Officers’ flawless work lauded
Anyone who ever has harbored the foolhardy notion of trying to smuggle an illegal substance or item into the Blair County Prison was dealt an “eye-opener” by way of the June 5 Mirror article “Warden commends work to halt smuggling.”
The lesson was that, to be successful, it will take a plan much more sophisticated than the one hatched to “funnel” illegal items to an inmate who was at the Station Medical Center on Ninth Avenue in Altoona for an appointment — and that an even-more-sophisticated plan is likely to be doomed to failure, with additional criminal charges being the plan’s final product.
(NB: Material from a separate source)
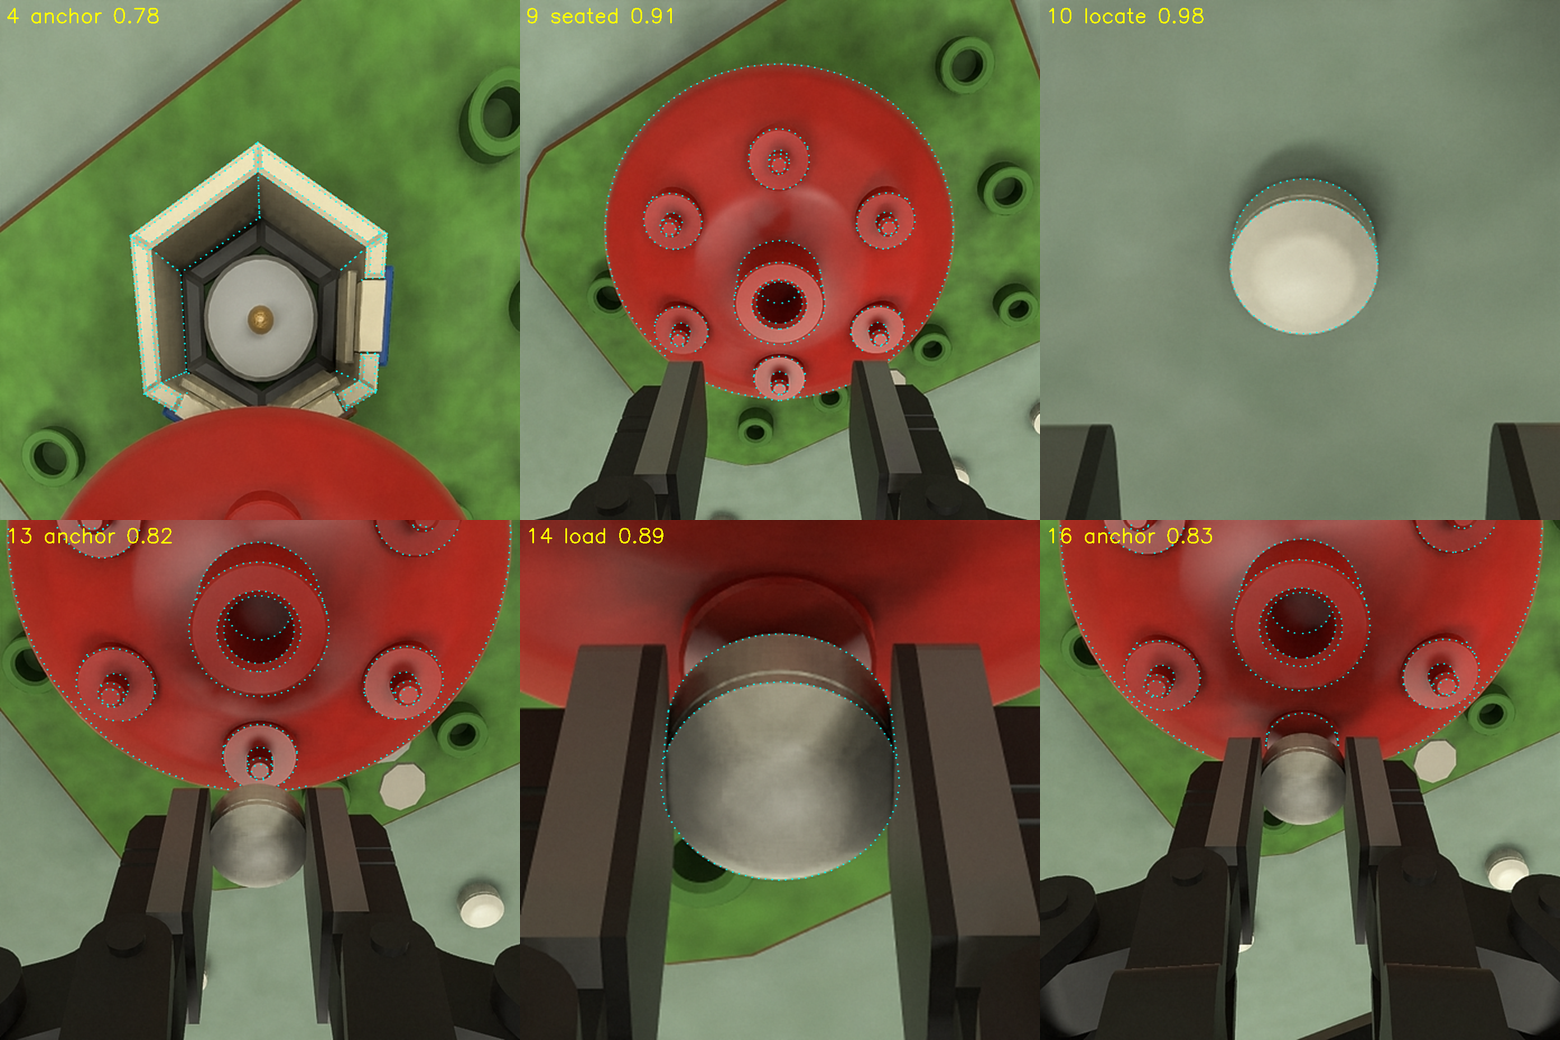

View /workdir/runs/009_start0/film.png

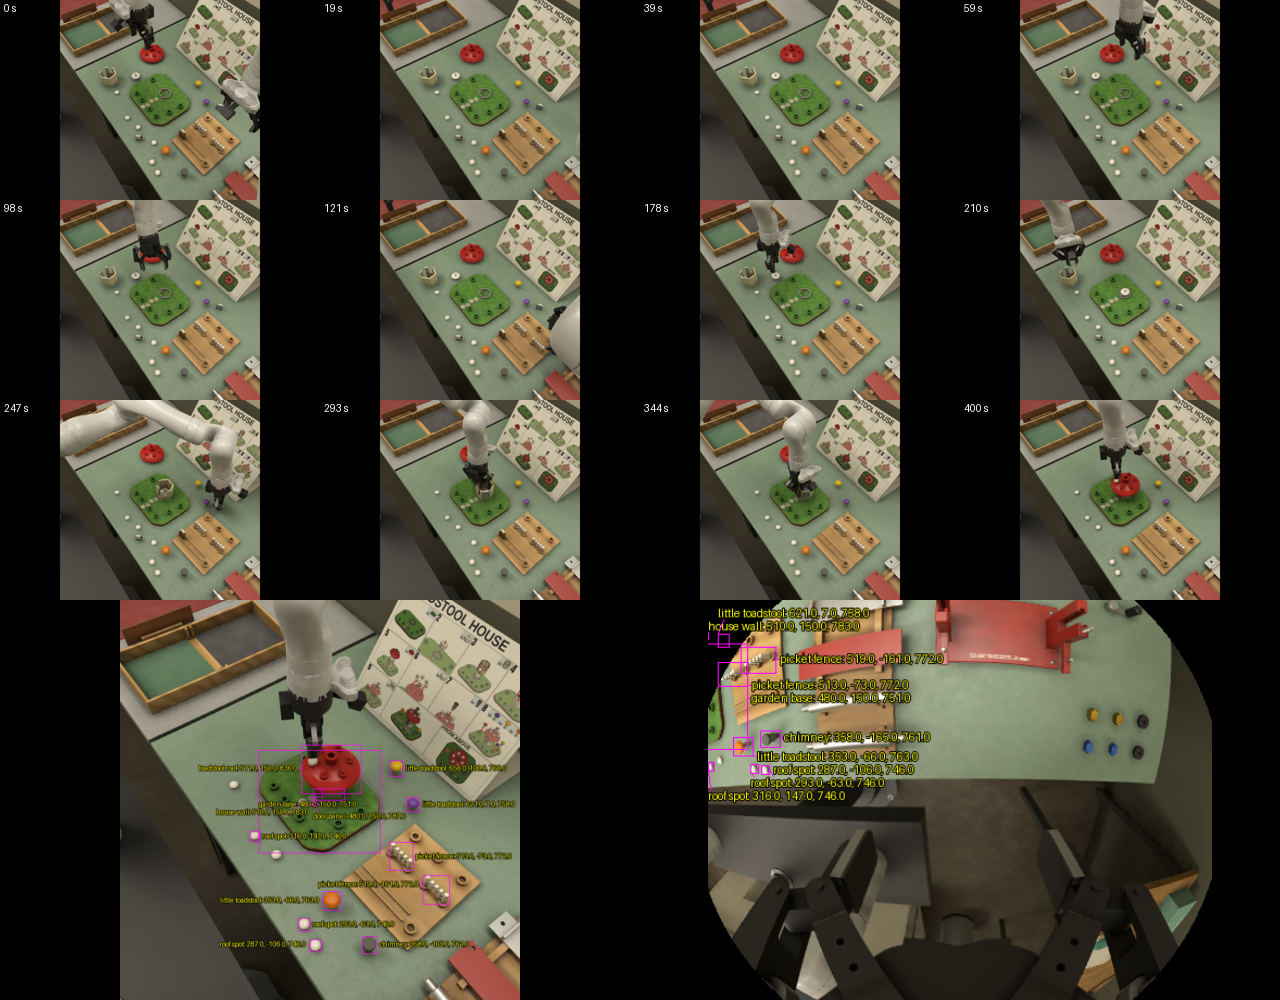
Actually, in hindsight, the plan was rather elementary in scope and virtually asking to fail, even if it was successful at any time in the past — especially since the inmate seemed interested only in using a certain restroom as he was leaving the medical center.
The interest in that particular restroom illuminated the “suspicion lightbulb” of the two corrections officers accompanying the inmate, and they found items allegedly meant for the inmate under a trash bag inside the restroom’s trash can.
The June 5 Mirror article identified the items as a vacuum-sealed bag of marijuana, vapes, vape cartridges, tobacco and rolling papers.
At a meeting of the county prison board on June 2, Prison Warden Michael Hale said the two corrections officers — Shannon Booker and Timothy Williamson — “stopped thousands of dollars of contraband from coming into the prison.”
The warden noted the high prices paid inside the prison for items such as marijuana cigarettes and vapes.
On the criminal stage, “well thought-out formation of a foolproof plan” oftentimes fails to consider a piece or two of potential evidence capable of scuttling it.
Regarding the situation in question, the two people suspected of delivering the contraband to the medical center apparently failed to consider the possibility of prison phone call records linking them to the suspect.
The new criminal case initiated by what was found in the medical center trash can became rather routine after that, and the two “delivery” suspects ended up in the county prison on May 28 upon their failure to post bond that was set at $500,000.
That bond figure alone ought to be a deterrent to anyone else toying with being a supplier, by whatever means, to an inmate at the Mulberry Street prison facility in Hollidaysburg. Hopefully, the county court won’t be in a lenient mood when the two suppliers in the incident in question arrive for sentencing.
Yes, the two corrections officers who upset the restroom-delivery contraband mission deserved the praise they were accorded at the June 2 prison board session. It is reasonable to believe that the prisoner at the center of the incident tried to distract the two officers from wanting to re-check the restroom, but they weren’t duped into falling victim to the plan in progress.
Upon arriving at the medical center, Booker searched the restroom and found no contraband. However, after the inmate’s appointment concluded, Williamson searched the same restroom and found the illegal stash.
The tasks of prison personnel can take many twists and turns, some of them potentially deadly to the officers or other inmates. Every day they are on duty in whatever setting, their performance must be top-notch flawless.
Booker and Williamson were top-notch on the day in question.